日本では、1人1日当たりごはん茶碗一杯分の食品が食べられずに(食べられるのに)捨てられている現在年間で646万トンものいわゆる食品ロスが問題となっています。
昨年来、スーパーマーケットやコンビニエンスストアによる恵方幕の大量発注・大量廃棄や。本部からFC店舗に発注ノルマを課せられたり、店長やオーナーがパート・アルバイトにも購入を半ば強制的にさせられたりといった事も話題になり、パワハラも含めて問題がある事を知るようになった事は記憶に残っている方も多いでしょう。
そこで、無理に多めに作って余らせるくらいなら、最初から販売量を抑えて在庫は全て売り切りします、と宣言するスーパーマーケットが出るくらい、フードロスへの理解や周知が少しずつ増えてきているところです。
メーカーとしては、大量に販売する為には大量に作らなければいけませんが、作りすぎて余ってしまうと販売できずに処分しなければならないというジレンマがあります。

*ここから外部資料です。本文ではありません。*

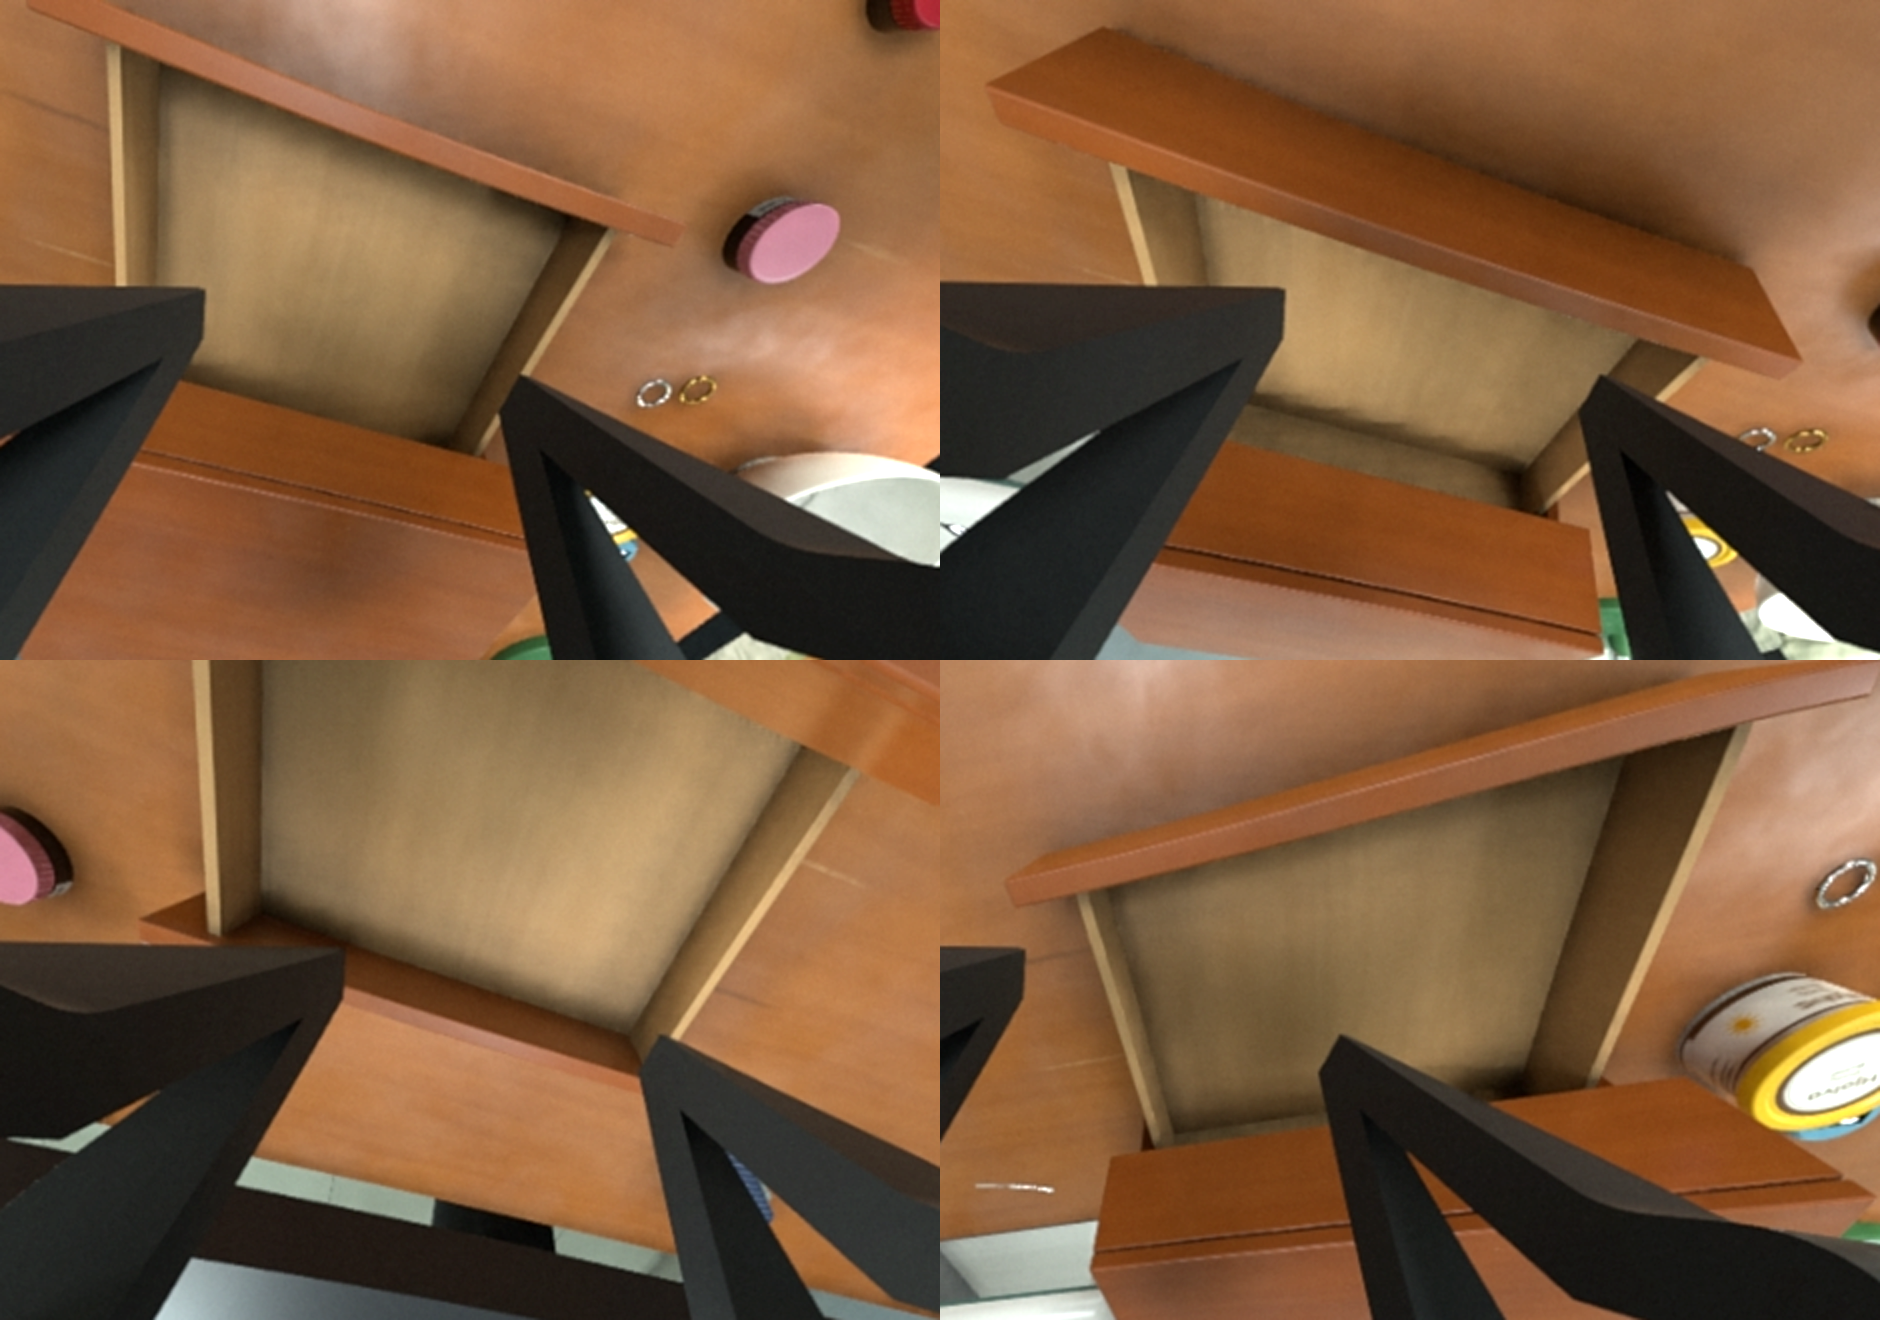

小売店業界側からの要請?もあって、メーカーは賞味期限の3分の1ルールを行っていますが、これにより出荷できないメーカーや問屋の滞留食品は食品としての品質には何も問題がないのにかかわらず、本来の販売ルートには乗らずに、廃棄や家畜・養殖飼料として処分・流用されています。
食べ残しや傷んでしまって食料に適さない食品と、滞留した在庫処分品を同じように食品ロスとするのかは考え方次第なのですが、多めに製造・多めに発注・在庫は処分してもOKいう流れは、本来消費する以上の物流コストや、運搬時に発生するCO2排出量など様々な影響がある事は明らかです。
それらを一つでも解決する事で、生産・流通・物流に関わる人たちの働き方改革も出来るのでは?なんて事も考える今日この頃。
メーカーとしては、食品ロスがあまりにも多いと公表されると、企業イメージにネガティブな影響があると懸念して、食品ロスを公表したがらないようですが、SDGsの「つくる責任つかう責任」を考慮した、持続可能な企業活動を考えると、個人的には流通や物流も含めて責任ある活動をしていると公開した方が、株主や消費者から評価は上がると思います。
また、外資系企業を始め一部のメーカーなどでは行っている賞味期限が近くなり出荷しない滞留在庫や不良在庫品を、慈善活動やフードバンクなどに寄付をする“フードドライブ”が少しずつ増えてきましたが、それを後押しするように、フードバンクへの寄付が、一定条件を満たせば全額損金算入が可能になりました。
国税庁WEBサイト フードバンクへ食品を提供した場合の取扱い
https://www.nta.go.jp/law/shitsugi/hojin/20/11.htm
個人の消費者が、家庭での買いすぎで食べずに廃棄する食品を減らすというのも重要ですが、メーカーや工場でのフードロス削減の取り組みが進んで、大量生産・大量流通・大量廃棄という流れから生み出されてしまう食品ロスの構造が変わっていくといいですね。